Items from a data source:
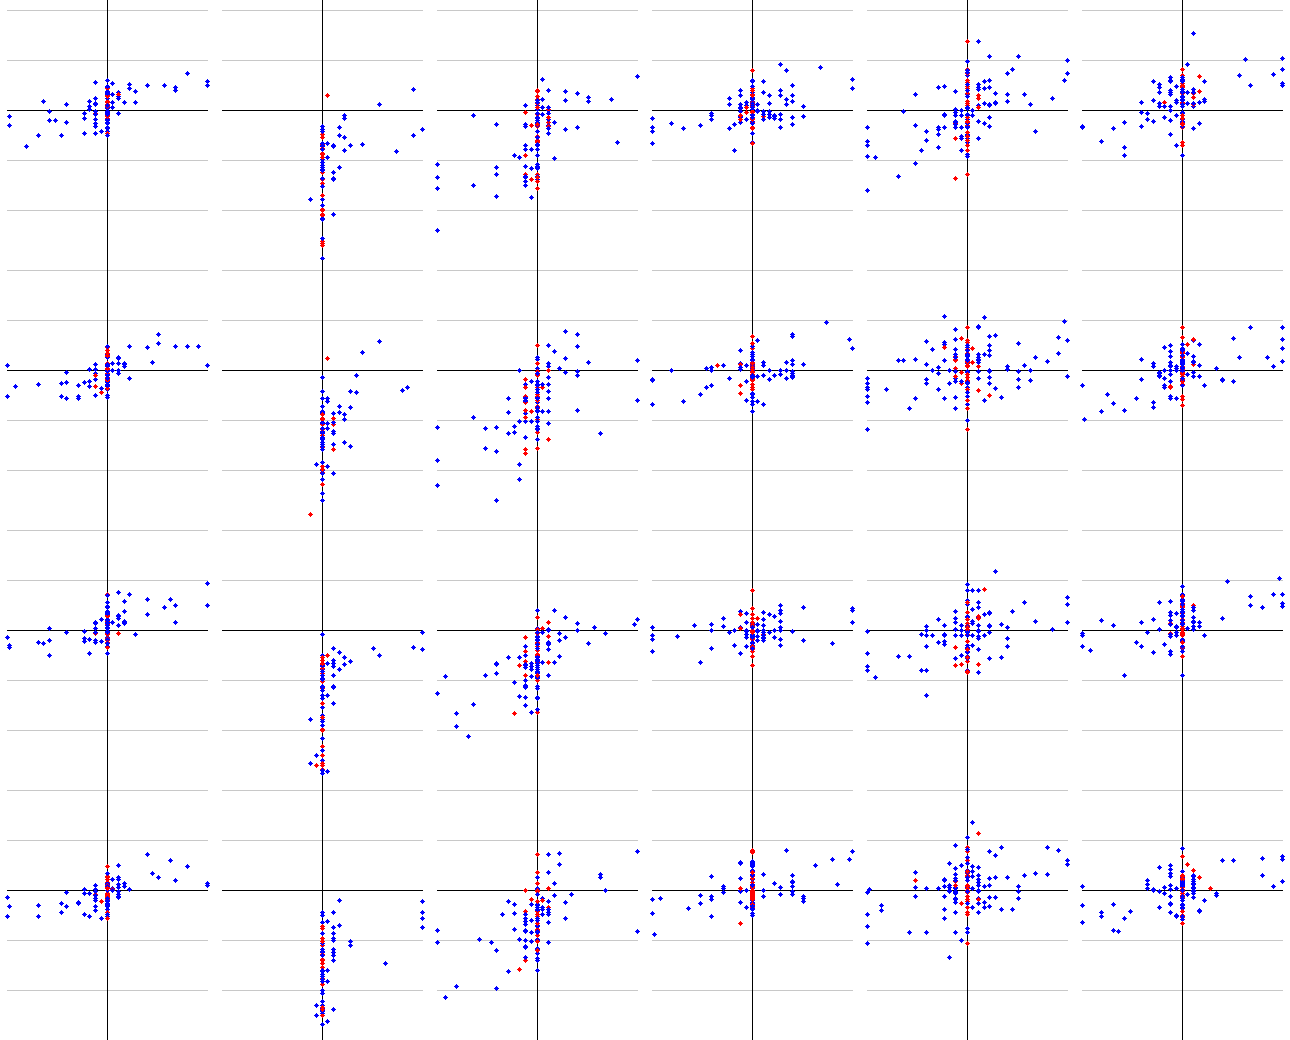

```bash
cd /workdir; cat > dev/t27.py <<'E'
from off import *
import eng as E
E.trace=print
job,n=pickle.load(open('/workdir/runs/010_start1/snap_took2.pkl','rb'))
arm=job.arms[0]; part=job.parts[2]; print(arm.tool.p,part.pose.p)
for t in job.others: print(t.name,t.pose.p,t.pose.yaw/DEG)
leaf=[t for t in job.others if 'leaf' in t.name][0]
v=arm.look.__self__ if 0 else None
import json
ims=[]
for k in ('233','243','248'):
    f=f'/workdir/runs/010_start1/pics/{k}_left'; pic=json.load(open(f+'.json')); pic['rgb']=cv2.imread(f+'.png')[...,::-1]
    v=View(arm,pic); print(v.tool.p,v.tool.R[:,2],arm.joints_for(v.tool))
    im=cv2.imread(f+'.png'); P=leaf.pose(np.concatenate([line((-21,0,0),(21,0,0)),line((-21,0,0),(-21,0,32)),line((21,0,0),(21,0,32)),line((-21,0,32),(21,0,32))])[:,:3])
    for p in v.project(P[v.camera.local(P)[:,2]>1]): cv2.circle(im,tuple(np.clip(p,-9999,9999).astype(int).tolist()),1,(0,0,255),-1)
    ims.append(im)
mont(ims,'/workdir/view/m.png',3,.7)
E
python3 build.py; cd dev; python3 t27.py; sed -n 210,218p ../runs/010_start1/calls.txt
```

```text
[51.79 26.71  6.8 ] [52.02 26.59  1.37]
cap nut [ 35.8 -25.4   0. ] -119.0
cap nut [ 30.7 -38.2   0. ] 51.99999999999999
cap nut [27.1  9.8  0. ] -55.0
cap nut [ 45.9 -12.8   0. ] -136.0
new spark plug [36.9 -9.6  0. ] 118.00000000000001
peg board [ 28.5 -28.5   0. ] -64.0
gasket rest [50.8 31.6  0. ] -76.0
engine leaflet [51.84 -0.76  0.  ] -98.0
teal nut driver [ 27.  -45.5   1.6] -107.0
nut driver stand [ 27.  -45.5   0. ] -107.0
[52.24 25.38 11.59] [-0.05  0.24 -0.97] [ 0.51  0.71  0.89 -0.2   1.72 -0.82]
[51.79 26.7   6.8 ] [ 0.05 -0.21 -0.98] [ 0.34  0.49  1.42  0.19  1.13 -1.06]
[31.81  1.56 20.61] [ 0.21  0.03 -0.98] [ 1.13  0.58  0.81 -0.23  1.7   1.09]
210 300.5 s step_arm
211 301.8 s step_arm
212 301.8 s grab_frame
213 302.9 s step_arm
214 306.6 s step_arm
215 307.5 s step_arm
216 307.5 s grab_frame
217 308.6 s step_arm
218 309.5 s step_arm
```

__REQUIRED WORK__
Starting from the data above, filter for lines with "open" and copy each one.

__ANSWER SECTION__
job,n=pickle.load(open('/workdir/runs/010_start1/snap_took2.pkl','rb'))
    f=f'/workdir/runs/010_start1/pics/{k}_left'; pic=json.load(open(f+'.json')); pic['rgb']=cv2.imread(f+'.png')[...,::-1]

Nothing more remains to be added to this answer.